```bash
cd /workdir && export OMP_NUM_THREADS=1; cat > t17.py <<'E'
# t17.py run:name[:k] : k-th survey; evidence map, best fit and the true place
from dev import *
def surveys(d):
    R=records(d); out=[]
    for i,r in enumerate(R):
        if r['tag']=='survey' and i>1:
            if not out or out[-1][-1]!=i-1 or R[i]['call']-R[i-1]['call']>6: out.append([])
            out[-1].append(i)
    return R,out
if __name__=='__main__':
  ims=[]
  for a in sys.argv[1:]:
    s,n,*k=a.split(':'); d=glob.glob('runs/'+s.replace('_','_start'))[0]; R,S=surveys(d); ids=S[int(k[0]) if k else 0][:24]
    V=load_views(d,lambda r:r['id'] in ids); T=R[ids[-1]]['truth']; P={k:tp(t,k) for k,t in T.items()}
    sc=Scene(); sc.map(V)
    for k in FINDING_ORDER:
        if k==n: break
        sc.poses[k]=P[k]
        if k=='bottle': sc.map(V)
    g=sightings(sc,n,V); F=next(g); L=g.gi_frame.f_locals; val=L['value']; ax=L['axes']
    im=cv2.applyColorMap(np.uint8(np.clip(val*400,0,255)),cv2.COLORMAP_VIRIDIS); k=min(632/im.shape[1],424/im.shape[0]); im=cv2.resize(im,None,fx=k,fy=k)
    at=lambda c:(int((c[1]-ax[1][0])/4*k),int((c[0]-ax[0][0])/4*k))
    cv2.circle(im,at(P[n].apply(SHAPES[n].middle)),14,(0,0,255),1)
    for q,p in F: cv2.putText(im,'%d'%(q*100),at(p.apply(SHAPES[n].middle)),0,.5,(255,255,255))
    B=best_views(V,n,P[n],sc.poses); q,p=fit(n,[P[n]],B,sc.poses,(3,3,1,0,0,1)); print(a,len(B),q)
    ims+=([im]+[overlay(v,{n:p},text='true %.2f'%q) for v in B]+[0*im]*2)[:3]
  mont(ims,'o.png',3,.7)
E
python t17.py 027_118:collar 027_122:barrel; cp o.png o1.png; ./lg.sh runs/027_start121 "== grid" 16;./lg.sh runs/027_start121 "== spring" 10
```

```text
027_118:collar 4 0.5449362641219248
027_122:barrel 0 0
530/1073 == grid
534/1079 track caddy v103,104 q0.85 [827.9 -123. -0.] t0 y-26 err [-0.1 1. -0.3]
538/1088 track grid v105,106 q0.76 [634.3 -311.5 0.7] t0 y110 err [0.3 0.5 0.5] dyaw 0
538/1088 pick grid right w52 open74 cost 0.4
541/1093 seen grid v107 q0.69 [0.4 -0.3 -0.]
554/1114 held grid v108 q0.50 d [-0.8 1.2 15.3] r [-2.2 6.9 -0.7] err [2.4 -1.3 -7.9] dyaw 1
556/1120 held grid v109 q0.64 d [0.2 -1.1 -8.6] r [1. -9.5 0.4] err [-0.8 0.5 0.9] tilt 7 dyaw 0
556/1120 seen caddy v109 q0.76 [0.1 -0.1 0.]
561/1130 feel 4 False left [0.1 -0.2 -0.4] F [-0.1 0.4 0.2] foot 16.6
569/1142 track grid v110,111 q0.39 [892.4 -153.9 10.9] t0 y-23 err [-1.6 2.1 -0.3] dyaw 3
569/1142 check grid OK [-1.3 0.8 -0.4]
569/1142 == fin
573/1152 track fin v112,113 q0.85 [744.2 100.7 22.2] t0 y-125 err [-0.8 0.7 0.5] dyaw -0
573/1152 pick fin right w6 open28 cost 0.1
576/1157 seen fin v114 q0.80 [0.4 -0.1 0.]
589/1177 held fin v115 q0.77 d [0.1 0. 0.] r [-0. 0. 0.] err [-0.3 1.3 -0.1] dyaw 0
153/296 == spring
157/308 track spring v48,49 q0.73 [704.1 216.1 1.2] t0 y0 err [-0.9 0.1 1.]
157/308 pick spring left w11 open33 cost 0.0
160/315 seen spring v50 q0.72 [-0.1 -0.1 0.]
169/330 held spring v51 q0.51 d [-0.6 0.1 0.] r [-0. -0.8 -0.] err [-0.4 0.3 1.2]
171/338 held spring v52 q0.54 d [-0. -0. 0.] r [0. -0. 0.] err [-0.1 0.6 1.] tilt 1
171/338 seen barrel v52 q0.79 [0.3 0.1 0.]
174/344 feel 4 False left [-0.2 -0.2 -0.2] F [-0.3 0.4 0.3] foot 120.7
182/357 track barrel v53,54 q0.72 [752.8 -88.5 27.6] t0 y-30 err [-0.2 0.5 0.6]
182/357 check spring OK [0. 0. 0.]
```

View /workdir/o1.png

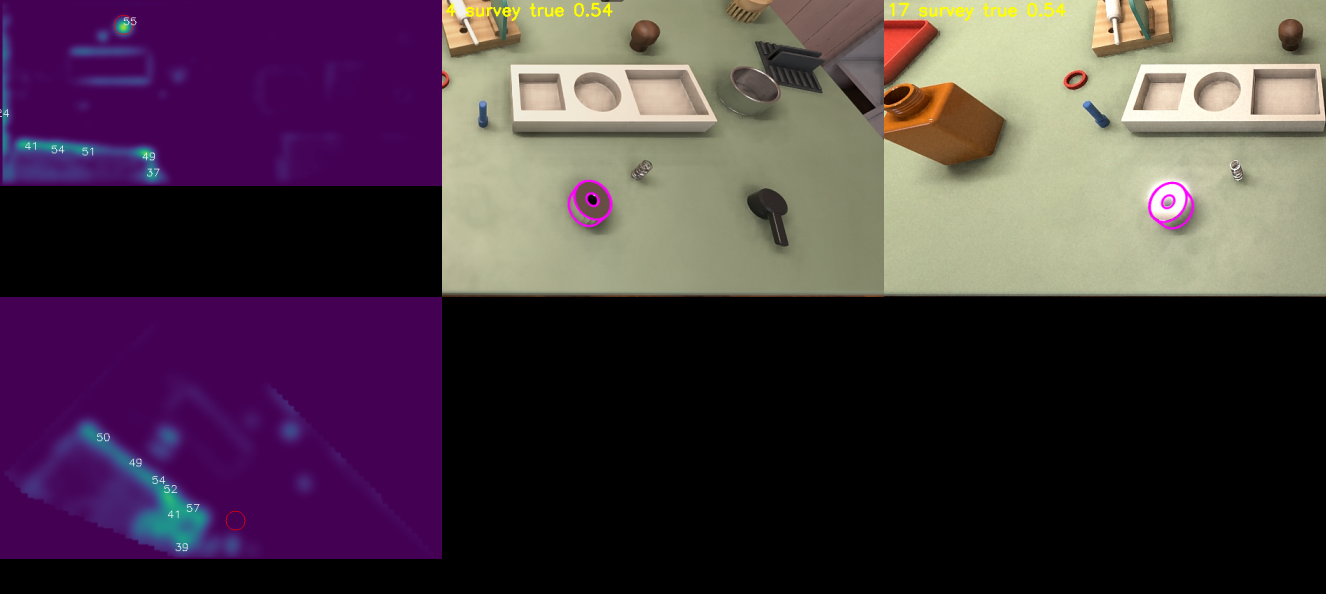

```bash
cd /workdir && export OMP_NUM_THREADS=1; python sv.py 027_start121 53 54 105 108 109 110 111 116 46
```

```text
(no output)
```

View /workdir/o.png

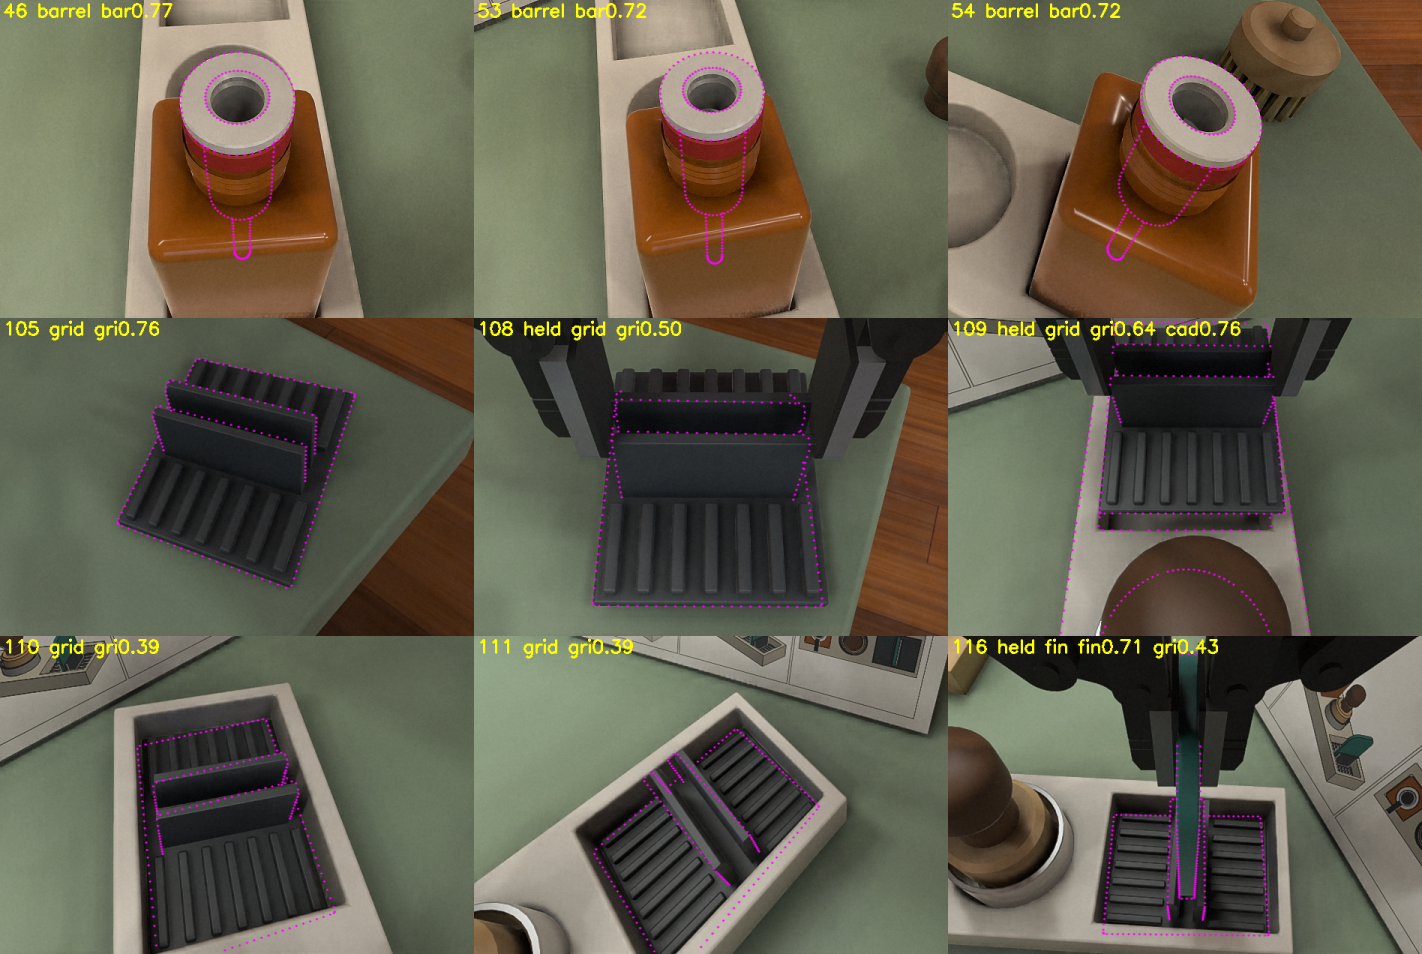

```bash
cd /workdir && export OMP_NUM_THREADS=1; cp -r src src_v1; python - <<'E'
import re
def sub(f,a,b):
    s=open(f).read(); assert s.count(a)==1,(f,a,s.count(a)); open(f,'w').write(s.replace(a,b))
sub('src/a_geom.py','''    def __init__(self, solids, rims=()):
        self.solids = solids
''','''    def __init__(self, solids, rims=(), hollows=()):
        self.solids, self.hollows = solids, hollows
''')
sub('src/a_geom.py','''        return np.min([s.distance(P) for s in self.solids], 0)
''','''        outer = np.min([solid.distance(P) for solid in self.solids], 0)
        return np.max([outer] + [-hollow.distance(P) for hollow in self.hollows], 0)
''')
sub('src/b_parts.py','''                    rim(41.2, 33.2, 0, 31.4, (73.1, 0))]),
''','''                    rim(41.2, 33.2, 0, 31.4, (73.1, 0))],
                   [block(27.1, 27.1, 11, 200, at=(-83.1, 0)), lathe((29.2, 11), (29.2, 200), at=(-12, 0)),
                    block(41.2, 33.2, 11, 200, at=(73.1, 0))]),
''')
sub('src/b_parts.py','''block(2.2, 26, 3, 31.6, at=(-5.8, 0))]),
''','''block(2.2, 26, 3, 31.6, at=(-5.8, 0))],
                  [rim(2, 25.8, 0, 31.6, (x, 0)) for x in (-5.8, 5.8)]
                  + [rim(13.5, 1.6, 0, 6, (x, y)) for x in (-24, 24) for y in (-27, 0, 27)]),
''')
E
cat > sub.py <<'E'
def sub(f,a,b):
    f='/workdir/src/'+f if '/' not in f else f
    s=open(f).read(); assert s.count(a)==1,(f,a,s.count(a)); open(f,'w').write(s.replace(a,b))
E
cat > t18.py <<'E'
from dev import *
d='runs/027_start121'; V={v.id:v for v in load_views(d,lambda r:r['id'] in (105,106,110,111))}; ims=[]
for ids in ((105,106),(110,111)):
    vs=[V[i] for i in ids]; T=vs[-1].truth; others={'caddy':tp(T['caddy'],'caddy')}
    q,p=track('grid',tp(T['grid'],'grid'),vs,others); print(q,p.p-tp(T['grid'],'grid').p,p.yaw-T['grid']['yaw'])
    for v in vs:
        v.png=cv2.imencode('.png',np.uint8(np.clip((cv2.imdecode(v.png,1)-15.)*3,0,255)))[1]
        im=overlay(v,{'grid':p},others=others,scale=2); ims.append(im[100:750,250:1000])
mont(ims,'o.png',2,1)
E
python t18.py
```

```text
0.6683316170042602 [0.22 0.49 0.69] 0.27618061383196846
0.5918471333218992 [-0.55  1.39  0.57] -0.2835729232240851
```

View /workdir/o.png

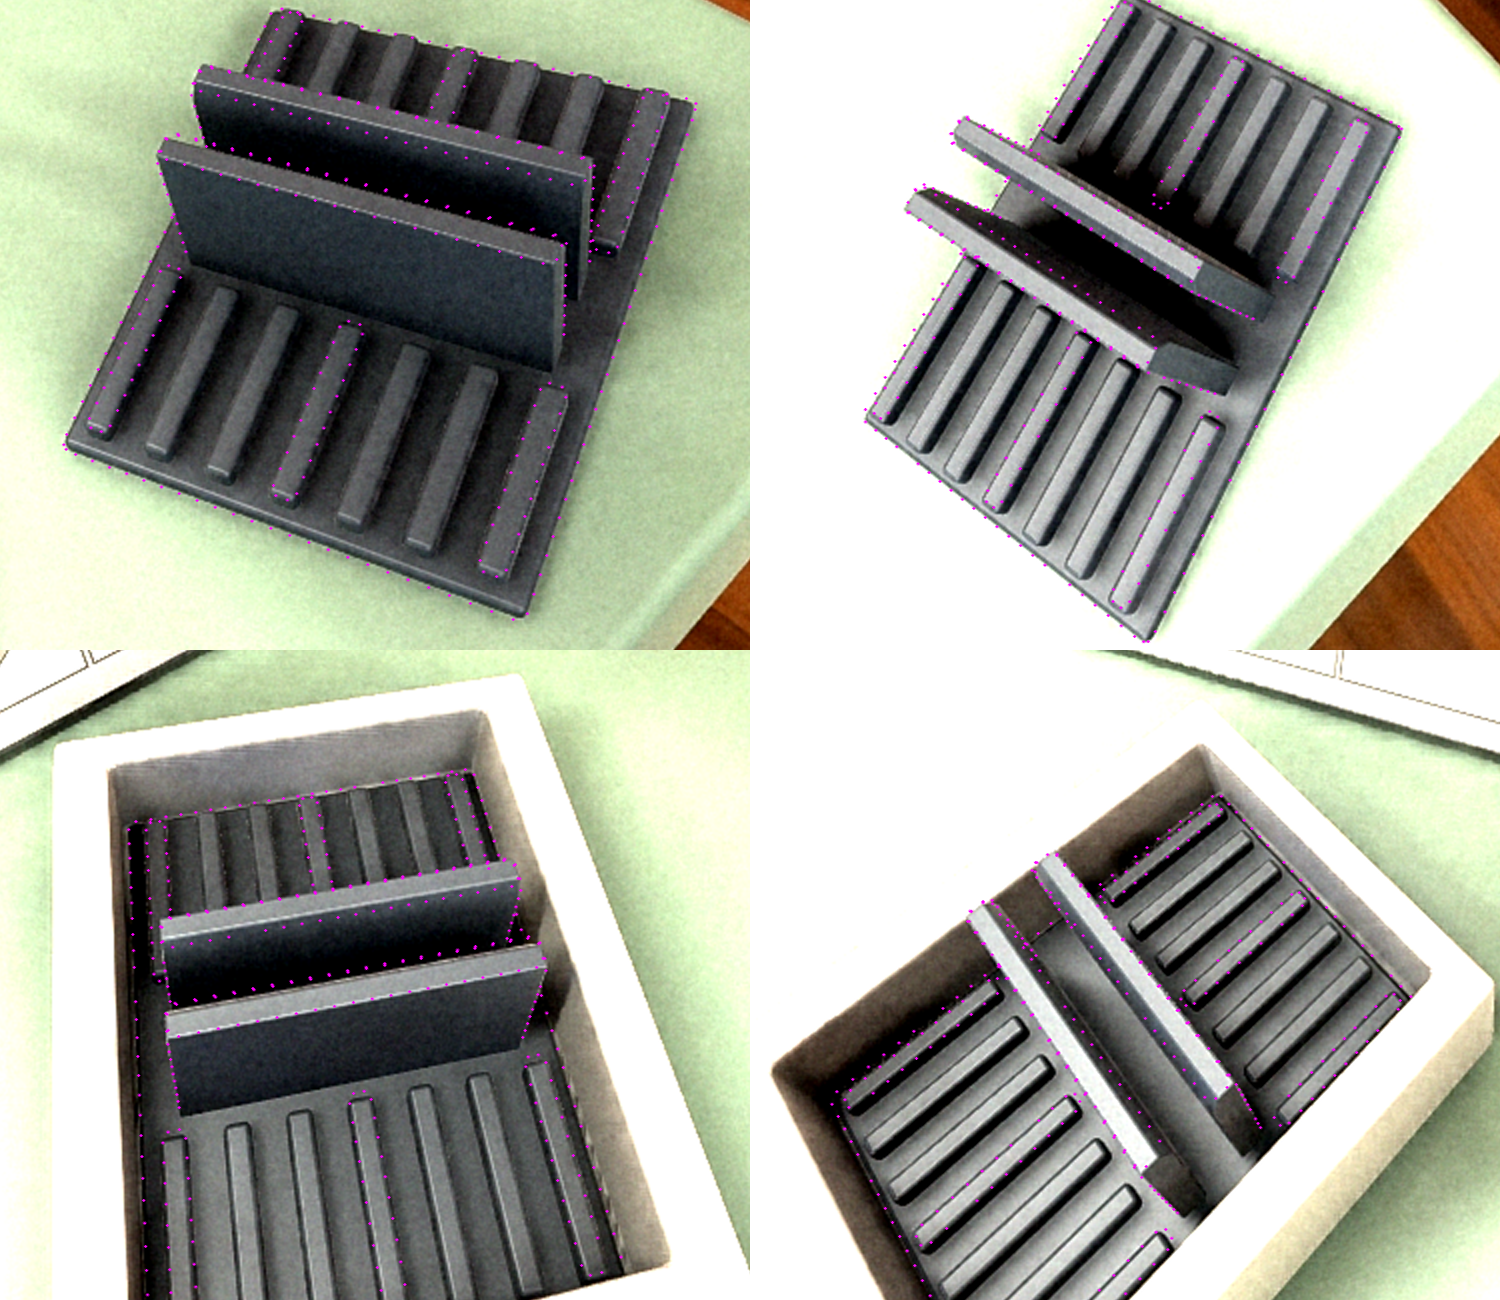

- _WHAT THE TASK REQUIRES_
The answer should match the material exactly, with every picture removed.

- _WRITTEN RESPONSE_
```bash
cd /workdir && export OMP_NUM_THREADS=1; cat > t17.py <<'E'
# t17.py run:name[:k] : k-th survey; evidence map, best fit and the true place
from dev import *
def surveys(d):
    R=records(d); out=[]
    for i,r in enumerate(R):
        if r['tag']=='survey' and i>1:
            if not out or out[-1][-1]!=i-1 or R[i]['call']-R[i-1]['call']>6: out.append([])
            out[-1].append(i)
    return R,out
if __name__=='__main__':
  ims=[]
  for a in sys.argv[1:]:
    s,n,*k=a.split(':'); d=glob.glob('runs/'+s.replace('_','_start'))[0]; R,S=surveys(d); ids=S[int(k[0]) if k else 0][:24]
    V=load_views(d,lambda r:r['id'] in ids); T=R[ids[-1]]['truth']; P={k:tp(t,k) for k,t in T.items()}
    sc=Scene(); sc.map(V)
    for k in FINDING_ORDER:
        if k==n: break
        sc.poses[k]=P[k]
        if k=='bottle': sc.map(V)
    g=sightings(sc,n,V); F=next(g); L=g.gi_frame.f_locals; val=L['value']; ax=L['axes']
    im=cv2.applyColorMap(np.uint8(np.clip(val*400,0,255)),cv2.COLORMAP_VIRIDIS); k=min(632/im.shape[1],424/im.shape[0]); im=cv2.resize(im,None,fx=k,fy=k)
    at=lambda c:(int((c[1]-ax[1][0])/4*k),int((c[0]-ax[0][0])/4*k))
    cv2.circle(im,at(P[n].apply(SHAPES[n].middle)),14,(0,0,255),1)
    for q,p in F: cv2.putText(im,'%d'%(q*100),at(p.apply(SHAPES[n].middle)),0,.5,(255,255,255))
    B=best_views(V,n,P[n],sc.poses); q,p=fit(n,[P[n]],B,sc.poses,(3,3,1,0,0,1)); print(a,len(B),q)
    ims+=([im]+[overlay(v,{n:p},text='true %.2f'%q) for v in B]+[0*im]*2)[:3]
  mont(ims,'o.png',3,.7)
E
python t17.py 027_118:collar 027_122:barrel; cp o.png o1.png; ./lg.sh runs/027_start121 "== grid" 16;./lg.sh runs/027_start121 "== spring" 10
```

```text
027_118:collar 4 0.5449362641219248
027_122:barrel 0 0
530/1073 == grid
534/1079 track caddy v103,104 q0.85 [827.9 -123. -0.] t0 y-26 err [-0.1 1. -0.3]
538/1088 track grid v105,106 q0.76 [634.3 -311.5 0.7] t0 y110 err [0.3 0.5 0.5] dyaw 0
538/1088 pick grid right w52 open74 cost 0.4
541/1093 seen grid v107 q0.69 [0.4 -0.3 -0.]
554/1114 held grid v108 q0.50 d [-0.8 1.2 15.3] r [-2.2 6.9 -0.7] err [2.4 -1.3 -7.9] dyaw 1
556/1120 held grid v109 q0.64 d [0.2 -1.1 -8.6] r [1. -9.5 0.4] err [-0.8 0.5 0.9] tilt 7 dyaw 0
556/1120 seen caddy v109 q0.76 [0.1 -0.1 0.]
561/1130 feel 4 False left [0.1 -0.2 -0.4] F [-0.1 0.4 0.2] foot 16.6
569/1142 track grid v110,111 q0.39 [892.4 -153.9 10.9] t0 y-23 err [-1.6 2.1 -0.3] dyaw 3
569/1142 check grid OK [-1.3 0.8 -0.4]
569/1142 == fin
573/1152 track fin v112,113 q0.85 [744.2 100.7 22.2] t0 y-125 err [-0.8 0.7 0.5] dyaw -0
573/1152 pick fin right w6 open28 cost 0.1
576/1157 seen fin v114 q0.80 [0.4 -0.1 0.]
589/1177 held fin v115 q0.77 d [0.1 0. 0.] r [-0. 0. 0.] err [-0.3 1.3 -0.1] dyaw 0
153/296 == spring
157/308 track spring v48,49 q0.73 [704.1 216.1 1.2] t0 y0 err [-0.9 0.1 1.]
157/308 pick spring left w11 open33 cost 0.0
160/315 seen spring v50 q0.72 [-0.1 -0.1 0.]
169/330 held spring v51 q0.51 d [-0.6 0.1 0.] r [-0. -0.8 -0.] err [-0.4 0.3 1.2]
171/338 held spring v52 q0.54 d [-0. -0. 0.] r [0. -0. 0.] err [-0.1 0.6 1.] tilt 1
171/338 seen barrel v52 q0.79 [0.3 0.1 0.]
174/344 feel 4 False left [-0.2 -0.2 -0.2] F [-0.3 0.4 0.3] foot 120.7
182/357 track barrel v53,54 q0.72 [752.8 -88.5 27.6] t0 y-30 err [-0.2 0.5 0.6]
182/357 check spring OK [0. 0. 0.]
```

View /workdir/o1.png


```bash
cd /workdir && export OMP_NUM_THREADS=1; python sv.py 027_start121 53 54 105 108 109 110 111 116 46
```

```text
(no output)
```

View /workdir/o.png


```bash
cd /workdir && export OMP_NUM_THREADS=1; cp -r src src_v1; python - <<'E'
import re
def sub(f,a,b):
    s=open(f).read(); assert s.count(a)==1,(f,a,s.count(a)); open(f,'w').write(s.replace(a,b))
sub('src/a_geom.py','''    def __init__(self, solids, rims=()):
        self.solids = solids
''','''    def __init__(self, solids, rims=(), hollows=()):
        self.solids, self.hollows = solids, hollows
''')
sub('src/a_geom.py','''        return np.min([s.distance(P) for s in self.solids], 0)
''','''        outer = np.min([solid.distance(P) for solid in self.solids], 0)
        return np.max([outer] + [-hollow.distance(P) for hollow in self.hollows], 0)
''')
sub('src/b_parts.py','''                    rim(41.2, 33.2, 0, 31.4, (73.1, 0))]),
''','''                    rim(41.2, 33.2, 0, 31.4, (73.1, 0))],
                   [block(27.1, 27.1, 11, 200, at=(-83.1, 0)), lathe((29.2, 11), (29.2, 200), at=(-12, 0)),
                    block(41.2, 33.2, 11, 200, at=(73.1, 0))]),
''')
sub('src/b_parts.py','''block(2.2, 26, 3, 31.6, at=(-5.8, 0))]),
''','''block(2.2, 26, 3, 31.6, at=(-5.8, 0))],
                  [rim(2, 25.8, 0, 31.6, (x, 0)) for x in (-5.8, 5.8)]
                  + [rim(13.5, 1.6, 0, 6, (x, y)) for x in (-24, 24) for y in (-27, 0, 27)]),
''')
E
cat > sub.py <<'E'
def sub(f,a,b):
    f='/workdir/src/'+f if '/' not in f else f
    s=open(f).read(); assert s.count(a)==1,(f,a,s.count(a)); open(f,'w').write(s.replace(a,b))
E
cat > t18.py <<'E'
from dev import *
d='runs/027_start121'; V={v.id:v for v in load_views(d,lambda r:r['id'] in (105,106,110,111))}; ims=[]
for ids in ((105,106),(110,111)):
    vs=[V[i] for i in ids]; T=vs[-1].truth; others={'caddy':tp(T['caddy'],'caddy')}
    q,p=track('grid',tp(T['grid'],'grid'),vs,others); print(q,p.p-tp(T['grid'],'grid').p,p.yaw-T['grid']['yaw'])
    for v in vs:
        v.png=cv2.imencode('.png',np.uint8(np.clip((cv2.imdecode(v.png,1)-15.)*3,0,255)))[1]
        im=overlay(v,{'grid':p},others=others,scale=2); ims.append(im[100:750,250:1000])
mont(ims,'o.png',2,1)
E
python t18.py
```

```text
0.6683316170042602 [0.22 0.49 0.69] 0.27618061383196846
0.5918471333218992 [-0.55  1.39  0.57] -0.2835729232240851
```

View /workdir/o.png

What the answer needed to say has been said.